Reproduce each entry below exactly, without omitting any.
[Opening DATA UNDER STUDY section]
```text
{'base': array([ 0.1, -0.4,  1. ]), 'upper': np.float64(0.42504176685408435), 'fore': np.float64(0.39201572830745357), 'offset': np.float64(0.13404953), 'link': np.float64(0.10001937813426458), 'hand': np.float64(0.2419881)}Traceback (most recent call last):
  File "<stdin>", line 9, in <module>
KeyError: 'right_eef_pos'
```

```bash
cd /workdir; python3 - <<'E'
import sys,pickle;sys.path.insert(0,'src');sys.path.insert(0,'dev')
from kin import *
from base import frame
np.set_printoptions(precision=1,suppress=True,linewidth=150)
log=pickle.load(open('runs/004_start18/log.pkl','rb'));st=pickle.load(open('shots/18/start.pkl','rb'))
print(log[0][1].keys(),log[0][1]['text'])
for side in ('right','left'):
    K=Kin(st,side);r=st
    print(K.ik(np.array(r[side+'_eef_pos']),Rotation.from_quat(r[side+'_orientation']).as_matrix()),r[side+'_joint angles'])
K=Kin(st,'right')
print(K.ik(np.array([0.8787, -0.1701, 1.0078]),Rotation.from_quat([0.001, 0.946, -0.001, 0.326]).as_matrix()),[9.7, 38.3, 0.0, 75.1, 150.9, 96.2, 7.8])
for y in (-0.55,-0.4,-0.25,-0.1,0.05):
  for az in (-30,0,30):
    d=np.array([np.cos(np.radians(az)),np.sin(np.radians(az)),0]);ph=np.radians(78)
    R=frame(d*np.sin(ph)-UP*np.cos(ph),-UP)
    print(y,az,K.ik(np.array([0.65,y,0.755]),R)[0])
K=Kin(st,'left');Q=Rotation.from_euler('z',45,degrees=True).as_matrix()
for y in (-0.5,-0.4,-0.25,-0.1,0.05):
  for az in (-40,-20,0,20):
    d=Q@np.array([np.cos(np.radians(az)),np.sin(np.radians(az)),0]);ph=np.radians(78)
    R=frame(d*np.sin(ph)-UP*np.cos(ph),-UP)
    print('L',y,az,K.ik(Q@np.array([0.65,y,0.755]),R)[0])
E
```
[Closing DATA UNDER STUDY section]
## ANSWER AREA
```text
{'base': array([ 0.1, -0.4,  1. ]), 'upper': np.float64(0.42504176685408435), 'fore': np.float64(0.39201572830745357), 'offset': np.float64(0.13404953), 'link': np.float64(0.10001937813426458), 'hand': np.float64(0.2419881)}Traceback (most recent call last):
  File "<stdin>", line 9, in <module>
KeyError: 'right_eef_pos'
```

```bash
cd /workdir; python3 - <<'E'
import sys,pickle;sys.path.insert(0,'src');sys.path.insert(0,'dev')
from kin import *
from base import frame
np.set_printoptions(precision=1,suppress=True,linewidth=150)
log=pickle.load(open('runs/004_start18/log.pkl','rb'));st=pickle.load(open('shots/18/start.pkl','rb'))
print(log[0][1].keys(),log[0][1]['text'])
for side in ('right','left'):
    K=Kin(st,side);r=st
    print(K.ik(np.array(r[side+'_eef_pos']),Rotation.from_quat(r[side+'_orientation']).as_matrix()),r[side+'_joint angles'])
K=Kin(st,'right')
print(K.ik(np.array([0.8787, -0.1701, 1.0078]),Rotation.from_quat([0.001, 0.946, -0.001, 0.326]).as_matrix()),[9.7, 38.3, 0.0, 75.1, 150.9, 96.2, 7.8])
for y in (-0.55,-0.4,-0.25,-0.1,0.05):
  for az in (-30,0,30):
    d=np.array([np.cos(np.radians(az)),np.sin(np.radians(az)),0]);ph=np.radians(78)
    R=frame(d*np.sin(ph)-UP*np.cos(ph),-UP)
    print(y,az,K.ik(np.array([0.65,y,0.755]),R)[0])
K=Kin(st,'left');Q=Rotation.from_euler('z',45,degrees=True).as_matrix()
for y in (-0.5,-0.4,-0.25,-0.1,0.05):
  for az in (-40,-20,0,20):
    d=Q@np.array([np.cos(np.radians(az)),np.sin(np.radians(az)),0]);ph=np.radians(78)
    R=frame(d*np.sin(ph)-UP*np.cos(ph),-UP)
    print('L',y,az,K.ik(Q@np.array([0.65,y,0.755]),R)[0])
E
```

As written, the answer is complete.